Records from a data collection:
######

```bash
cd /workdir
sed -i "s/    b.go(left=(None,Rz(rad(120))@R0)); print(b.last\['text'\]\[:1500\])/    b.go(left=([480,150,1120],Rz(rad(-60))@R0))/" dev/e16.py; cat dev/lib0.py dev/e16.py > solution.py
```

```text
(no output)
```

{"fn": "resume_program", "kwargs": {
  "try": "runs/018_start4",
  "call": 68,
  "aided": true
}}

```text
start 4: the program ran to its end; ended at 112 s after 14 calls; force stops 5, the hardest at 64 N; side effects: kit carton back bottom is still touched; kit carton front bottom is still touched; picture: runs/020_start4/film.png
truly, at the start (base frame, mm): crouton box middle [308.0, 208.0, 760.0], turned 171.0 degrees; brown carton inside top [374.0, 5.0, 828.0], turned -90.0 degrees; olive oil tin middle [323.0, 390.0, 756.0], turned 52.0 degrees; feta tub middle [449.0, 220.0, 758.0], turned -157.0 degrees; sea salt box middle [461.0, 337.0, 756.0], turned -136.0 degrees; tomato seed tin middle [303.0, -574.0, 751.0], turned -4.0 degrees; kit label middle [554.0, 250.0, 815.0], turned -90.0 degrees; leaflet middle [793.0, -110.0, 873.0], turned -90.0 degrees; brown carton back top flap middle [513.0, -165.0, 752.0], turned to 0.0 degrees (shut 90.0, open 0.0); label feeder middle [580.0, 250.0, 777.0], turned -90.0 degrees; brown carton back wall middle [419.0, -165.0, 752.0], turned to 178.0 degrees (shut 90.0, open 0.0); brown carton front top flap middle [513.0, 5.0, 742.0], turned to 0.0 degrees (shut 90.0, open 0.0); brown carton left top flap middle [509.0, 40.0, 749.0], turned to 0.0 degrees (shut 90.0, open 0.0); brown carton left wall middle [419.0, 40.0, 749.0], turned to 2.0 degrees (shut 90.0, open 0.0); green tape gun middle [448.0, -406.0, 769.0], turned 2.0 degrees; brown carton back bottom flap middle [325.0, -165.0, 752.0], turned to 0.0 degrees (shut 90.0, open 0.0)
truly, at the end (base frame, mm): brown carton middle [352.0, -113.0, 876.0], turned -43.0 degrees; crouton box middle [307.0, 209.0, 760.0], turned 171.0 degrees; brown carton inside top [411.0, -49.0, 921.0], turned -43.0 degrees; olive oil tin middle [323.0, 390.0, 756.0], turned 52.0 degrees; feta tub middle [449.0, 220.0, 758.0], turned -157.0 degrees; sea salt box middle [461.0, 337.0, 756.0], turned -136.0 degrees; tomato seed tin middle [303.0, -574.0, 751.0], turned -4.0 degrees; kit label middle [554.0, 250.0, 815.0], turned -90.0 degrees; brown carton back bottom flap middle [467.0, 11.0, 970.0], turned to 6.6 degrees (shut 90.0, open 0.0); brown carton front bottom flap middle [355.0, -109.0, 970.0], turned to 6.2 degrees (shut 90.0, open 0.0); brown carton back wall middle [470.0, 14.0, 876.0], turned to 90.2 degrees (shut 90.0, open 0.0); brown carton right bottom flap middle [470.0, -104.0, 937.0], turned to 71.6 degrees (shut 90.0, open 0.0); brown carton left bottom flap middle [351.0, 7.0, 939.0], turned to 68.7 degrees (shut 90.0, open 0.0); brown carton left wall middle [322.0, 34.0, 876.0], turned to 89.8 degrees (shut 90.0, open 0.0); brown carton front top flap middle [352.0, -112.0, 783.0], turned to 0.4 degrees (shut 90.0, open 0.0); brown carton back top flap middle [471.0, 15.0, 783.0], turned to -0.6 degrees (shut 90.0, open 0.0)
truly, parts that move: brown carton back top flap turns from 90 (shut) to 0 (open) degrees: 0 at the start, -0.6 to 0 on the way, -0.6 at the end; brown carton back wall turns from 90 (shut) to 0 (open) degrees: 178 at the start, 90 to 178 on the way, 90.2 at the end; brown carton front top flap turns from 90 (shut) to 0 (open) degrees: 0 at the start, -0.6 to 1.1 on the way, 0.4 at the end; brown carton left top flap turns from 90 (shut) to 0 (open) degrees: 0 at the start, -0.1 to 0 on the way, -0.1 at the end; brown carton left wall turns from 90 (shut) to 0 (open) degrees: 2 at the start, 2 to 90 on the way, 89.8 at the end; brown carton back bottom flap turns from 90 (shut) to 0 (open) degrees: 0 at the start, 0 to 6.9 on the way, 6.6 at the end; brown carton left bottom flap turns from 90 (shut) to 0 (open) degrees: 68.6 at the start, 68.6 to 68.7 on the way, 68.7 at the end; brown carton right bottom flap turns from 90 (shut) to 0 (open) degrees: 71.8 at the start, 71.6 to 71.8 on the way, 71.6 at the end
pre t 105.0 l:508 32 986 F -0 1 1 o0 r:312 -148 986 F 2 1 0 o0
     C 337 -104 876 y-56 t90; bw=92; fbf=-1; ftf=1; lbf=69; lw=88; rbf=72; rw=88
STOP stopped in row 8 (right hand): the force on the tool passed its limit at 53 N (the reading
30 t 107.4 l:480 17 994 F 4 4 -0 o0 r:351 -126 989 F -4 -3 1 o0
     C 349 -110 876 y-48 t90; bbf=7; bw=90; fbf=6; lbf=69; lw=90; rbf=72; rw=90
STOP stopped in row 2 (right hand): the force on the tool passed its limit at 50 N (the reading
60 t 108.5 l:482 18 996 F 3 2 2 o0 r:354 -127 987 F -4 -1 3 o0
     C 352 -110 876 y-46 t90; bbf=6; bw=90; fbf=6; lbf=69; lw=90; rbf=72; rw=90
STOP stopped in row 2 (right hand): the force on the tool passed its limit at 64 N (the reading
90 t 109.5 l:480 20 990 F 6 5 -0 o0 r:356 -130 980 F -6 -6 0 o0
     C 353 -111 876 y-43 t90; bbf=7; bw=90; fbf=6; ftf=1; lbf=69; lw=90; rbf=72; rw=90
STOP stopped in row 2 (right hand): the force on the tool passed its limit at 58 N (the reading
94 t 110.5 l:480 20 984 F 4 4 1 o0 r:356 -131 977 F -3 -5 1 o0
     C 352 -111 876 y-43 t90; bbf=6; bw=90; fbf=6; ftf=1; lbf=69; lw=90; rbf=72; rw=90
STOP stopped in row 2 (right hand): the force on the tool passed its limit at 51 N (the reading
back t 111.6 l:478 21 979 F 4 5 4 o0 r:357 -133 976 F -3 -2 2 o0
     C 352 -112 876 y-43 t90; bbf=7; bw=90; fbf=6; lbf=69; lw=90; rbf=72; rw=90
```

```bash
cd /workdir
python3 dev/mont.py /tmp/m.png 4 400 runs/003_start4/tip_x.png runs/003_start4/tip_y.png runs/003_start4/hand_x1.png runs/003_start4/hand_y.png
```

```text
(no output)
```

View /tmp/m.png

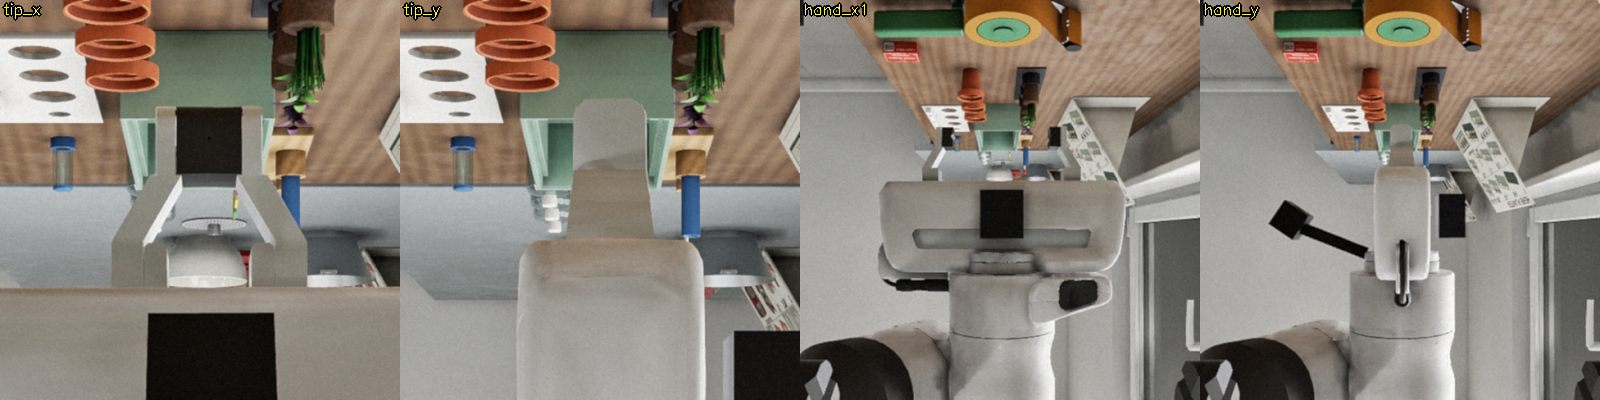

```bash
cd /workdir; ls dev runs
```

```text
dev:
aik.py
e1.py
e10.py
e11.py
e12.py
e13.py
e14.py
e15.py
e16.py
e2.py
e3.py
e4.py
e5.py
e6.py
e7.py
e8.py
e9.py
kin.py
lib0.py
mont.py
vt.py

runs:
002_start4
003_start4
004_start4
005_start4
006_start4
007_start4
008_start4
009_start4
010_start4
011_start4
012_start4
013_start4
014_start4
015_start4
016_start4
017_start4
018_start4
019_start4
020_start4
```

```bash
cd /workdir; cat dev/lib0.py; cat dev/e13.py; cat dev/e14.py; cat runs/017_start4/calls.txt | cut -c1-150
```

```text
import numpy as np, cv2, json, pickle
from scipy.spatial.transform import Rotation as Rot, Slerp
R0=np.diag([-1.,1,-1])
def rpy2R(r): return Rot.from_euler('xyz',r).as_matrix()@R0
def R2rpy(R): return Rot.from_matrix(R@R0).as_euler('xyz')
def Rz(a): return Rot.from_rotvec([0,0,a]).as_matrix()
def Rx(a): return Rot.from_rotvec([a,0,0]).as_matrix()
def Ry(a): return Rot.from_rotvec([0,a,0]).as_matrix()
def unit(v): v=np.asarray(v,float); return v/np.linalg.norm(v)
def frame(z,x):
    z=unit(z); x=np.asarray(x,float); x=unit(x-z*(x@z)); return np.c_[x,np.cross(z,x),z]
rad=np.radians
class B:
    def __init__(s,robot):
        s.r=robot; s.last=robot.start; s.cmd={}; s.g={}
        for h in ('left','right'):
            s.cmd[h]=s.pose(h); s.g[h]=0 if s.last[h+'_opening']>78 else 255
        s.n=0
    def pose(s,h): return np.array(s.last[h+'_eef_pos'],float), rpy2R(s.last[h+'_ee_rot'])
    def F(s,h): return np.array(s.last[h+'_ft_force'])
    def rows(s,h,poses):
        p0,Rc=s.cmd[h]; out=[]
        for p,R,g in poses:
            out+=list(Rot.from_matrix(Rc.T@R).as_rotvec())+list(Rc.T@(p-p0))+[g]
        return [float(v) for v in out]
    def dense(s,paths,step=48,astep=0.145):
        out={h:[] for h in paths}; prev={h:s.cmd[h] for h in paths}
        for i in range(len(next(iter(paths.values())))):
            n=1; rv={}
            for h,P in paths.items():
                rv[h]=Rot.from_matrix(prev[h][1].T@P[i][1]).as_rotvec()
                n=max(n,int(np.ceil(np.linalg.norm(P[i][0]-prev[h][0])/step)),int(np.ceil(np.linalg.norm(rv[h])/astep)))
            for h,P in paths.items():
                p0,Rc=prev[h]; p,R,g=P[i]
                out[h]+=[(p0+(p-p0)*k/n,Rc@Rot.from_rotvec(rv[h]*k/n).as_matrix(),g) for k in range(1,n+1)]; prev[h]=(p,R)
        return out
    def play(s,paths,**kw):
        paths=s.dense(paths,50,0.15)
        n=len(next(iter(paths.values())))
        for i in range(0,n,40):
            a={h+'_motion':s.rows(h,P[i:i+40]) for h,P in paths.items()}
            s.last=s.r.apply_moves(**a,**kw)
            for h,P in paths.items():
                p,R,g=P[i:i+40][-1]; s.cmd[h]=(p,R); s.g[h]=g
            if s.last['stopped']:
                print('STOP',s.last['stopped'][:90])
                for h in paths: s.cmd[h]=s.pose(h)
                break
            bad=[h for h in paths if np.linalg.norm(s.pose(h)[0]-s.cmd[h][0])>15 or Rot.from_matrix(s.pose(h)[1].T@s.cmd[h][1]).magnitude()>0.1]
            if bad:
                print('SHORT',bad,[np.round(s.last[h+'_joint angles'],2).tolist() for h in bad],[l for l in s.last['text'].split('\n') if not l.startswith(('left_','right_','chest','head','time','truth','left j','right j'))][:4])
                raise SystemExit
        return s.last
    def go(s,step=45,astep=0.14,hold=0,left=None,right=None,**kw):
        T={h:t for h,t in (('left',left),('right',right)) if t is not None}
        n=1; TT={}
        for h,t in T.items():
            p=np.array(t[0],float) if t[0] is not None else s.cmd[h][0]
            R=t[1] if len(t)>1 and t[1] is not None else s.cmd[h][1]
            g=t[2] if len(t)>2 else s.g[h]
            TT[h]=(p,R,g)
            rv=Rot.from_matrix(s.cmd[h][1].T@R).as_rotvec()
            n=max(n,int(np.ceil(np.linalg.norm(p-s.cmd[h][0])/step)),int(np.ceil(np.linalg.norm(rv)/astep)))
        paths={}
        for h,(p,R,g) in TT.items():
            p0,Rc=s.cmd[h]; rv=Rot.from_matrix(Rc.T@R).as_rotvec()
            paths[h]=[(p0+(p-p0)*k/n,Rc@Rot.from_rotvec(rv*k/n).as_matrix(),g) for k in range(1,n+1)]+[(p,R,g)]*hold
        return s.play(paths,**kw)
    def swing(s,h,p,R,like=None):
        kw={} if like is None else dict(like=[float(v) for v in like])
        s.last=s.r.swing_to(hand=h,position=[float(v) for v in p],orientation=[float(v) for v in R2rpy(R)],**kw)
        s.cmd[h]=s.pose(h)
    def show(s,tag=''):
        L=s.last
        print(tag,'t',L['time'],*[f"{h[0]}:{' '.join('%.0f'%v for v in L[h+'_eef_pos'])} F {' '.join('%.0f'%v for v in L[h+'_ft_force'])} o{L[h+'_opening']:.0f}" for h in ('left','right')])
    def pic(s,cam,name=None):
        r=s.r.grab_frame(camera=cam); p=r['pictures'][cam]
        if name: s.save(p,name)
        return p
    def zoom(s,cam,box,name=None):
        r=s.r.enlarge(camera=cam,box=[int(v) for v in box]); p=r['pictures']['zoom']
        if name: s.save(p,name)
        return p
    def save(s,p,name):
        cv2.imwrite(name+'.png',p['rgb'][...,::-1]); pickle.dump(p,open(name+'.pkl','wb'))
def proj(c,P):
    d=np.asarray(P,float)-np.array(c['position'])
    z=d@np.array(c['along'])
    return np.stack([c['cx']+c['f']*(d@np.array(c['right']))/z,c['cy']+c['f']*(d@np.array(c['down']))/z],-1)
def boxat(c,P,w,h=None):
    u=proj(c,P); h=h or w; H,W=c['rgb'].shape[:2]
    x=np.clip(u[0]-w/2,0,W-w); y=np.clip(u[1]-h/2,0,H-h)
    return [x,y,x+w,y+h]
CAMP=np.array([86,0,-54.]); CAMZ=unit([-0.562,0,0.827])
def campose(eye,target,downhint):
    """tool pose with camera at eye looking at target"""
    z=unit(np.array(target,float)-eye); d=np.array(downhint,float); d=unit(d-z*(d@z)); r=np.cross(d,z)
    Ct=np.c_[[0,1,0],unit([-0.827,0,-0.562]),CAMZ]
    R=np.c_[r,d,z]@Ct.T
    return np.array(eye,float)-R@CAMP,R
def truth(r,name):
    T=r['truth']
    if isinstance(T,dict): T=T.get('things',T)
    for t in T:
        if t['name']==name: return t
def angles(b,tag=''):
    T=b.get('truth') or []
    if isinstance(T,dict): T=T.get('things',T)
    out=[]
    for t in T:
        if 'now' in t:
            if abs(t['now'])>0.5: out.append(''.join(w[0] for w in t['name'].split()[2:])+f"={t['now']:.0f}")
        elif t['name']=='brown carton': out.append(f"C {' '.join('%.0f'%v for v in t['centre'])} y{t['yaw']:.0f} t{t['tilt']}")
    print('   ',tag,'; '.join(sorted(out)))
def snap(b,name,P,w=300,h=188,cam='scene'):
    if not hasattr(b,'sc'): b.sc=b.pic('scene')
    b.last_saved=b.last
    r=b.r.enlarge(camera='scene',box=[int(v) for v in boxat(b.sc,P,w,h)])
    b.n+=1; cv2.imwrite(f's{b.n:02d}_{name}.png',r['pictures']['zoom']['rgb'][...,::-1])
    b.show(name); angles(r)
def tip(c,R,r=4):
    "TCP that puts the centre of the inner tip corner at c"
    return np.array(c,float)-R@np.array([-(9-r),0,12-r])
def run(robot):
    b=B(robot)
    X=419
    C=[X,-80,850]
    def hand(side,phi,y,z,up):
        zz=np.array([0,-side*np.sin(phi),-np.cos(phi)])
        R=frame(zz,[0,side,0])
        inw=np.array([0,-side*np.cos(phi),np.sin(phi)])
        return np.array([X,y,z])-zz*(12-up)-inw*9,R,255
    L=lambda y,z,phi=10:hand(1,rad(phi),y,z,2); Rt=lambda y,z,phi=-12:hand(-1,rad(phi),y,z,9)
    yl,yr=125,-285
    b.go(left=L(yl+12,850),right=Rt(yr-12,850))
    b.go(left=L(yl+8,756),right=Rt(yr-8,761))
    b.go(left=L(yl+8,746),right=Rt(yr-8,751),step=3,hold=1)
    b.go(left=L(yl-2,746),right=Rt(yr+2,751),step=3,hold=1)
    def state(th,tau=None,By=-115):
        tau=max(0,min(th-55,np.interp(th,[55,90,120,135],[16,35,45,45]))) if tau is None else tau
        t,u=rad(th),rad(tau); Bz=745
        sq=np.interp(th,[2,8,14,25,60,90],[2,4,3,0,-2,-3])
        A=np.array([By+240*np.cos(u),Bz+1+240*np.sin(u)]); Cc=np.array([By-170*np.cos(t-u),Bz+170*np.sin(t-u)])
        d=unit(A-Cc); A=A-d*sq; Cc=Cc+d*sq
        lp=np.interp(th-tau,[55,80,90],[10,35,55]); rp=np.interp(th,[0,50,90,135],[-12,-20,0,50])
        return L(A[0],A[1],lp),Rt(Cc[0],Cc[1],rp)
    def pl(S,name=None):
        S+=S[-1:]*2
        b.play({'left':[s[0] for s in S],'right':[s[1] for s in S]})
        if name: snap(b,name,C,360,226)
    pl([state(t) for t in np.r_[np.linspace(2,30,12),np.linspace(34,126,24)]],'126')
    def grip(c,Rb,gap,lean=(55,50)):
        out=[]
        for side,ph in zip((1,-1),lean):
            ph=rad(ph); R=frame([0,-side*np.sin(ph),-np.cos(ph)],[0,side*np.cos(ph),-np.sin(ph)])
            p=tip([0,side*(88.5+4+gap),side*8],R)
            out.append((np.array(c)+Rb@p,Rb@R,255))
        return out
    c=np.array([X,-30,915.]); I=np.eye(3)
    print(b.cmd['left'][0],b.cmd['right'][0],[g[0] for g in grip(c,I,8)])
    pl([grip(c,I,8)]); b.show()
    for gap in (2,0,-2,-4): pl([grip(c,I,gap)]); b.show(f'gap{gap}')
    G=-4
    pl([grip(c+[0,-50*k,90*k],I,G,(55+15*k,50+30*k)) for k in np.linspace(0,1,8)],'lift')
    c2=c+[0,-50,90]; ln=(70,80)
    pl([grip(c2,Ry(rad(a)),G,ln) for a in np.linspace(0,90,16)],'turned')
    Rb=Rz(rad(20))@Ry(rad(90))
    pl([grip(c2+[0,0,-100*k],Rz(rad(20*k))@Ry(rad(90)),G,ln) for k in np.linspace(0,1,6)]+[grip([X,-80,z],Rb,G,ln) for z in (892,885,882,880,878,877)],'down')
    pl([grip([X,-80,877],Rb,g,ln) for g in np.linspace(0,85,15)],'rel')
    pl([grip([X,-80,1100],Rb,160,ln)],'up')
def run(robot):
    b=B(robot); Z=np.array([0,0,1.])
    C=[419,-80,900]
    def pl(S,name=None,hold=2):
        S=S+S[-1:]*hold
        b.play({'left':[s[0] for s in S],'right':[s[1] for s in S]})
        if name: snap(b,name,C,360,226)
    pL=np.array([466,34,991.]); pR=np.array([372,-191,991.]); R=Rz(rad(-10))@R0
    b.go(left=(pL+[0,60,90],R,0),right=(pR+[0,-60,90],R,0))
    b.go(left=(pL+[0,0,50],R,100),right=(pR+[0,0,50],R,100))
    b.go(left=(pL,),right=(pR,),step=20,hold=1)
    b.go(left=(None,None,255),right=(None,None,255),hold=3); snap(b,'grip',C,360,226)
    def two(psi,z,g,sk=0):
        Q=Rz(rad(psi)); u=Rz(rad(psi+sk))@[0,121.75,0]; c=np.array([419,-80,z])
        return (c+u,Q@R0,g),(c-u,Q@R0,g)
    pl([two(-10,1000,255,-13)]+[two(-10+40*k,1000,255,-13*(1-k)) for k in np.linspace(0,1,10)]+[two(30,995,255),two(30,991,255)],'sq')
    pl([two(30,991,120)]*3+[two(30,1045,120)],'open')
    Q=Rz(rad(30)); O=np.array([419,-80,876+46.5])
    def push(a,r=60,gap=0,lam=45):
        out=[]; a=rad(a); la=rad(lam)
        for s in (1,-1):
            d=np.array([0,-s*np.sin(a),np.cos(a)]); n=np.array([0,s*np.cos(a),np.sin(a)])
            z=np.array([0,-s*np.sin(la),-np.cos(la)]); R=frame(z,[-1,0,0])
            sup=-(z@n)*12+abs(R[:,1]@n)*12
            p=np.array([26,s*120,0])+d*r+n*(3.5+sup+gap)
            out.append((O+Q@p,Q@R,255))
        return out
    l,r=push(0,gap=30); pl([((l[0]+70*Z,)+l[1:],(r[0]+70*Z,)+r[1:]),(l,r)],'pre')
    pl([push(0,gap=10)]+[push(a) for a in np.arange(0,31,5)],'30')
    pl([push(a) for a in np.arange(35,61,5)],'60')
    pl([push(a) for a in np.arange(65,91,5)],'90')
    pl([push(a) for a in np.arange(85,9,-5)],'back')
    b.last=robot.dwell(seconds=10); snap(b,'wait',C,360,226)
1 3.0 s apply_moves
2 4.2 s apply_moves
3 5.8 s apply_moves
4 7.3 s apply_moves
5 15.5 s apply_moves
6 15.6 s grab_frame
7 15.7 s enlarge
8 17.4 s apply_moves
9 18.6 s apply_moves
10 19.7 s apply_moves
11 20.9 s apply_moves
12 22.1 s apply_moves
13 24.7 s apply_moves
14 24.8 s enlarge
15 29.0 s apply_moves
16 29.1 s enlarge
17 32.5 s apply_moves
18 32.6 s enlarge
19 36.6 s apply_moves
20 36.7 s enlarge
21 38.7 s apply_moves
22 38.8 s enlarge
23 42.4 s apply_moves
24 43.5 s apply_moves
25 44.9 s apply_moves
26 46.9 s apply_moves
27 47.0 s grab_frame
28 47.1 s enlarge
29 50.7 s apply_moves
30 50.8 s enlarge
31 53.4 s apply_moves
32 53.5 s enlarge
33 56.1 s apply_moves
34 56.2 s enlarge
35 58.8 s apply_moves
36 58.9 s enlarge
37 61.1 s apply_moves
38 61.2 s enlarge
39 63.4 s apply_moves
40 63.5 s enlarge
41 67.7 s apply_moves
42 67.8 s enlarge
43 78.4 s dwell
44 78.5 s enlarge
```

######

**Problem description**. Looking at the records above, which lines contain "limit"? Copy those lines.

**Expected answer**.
STOP stopped in row 8 (right hand): the force on the tool passed its limit at 53 N (the reading
STOP stopped in row 2 (right hand): the force on the tool passed its limit at 50 N (the reading
STOP stopped in row 2 (right hand): the force on the tool passed its limit at 64 N (the reading
STOP stopped in row 2 (right hand): the force on the tool passed its limit at 58 N (the reading
STOP stopped in row 2 (right hand): the force on the tool passed its limit at 51 N (the reading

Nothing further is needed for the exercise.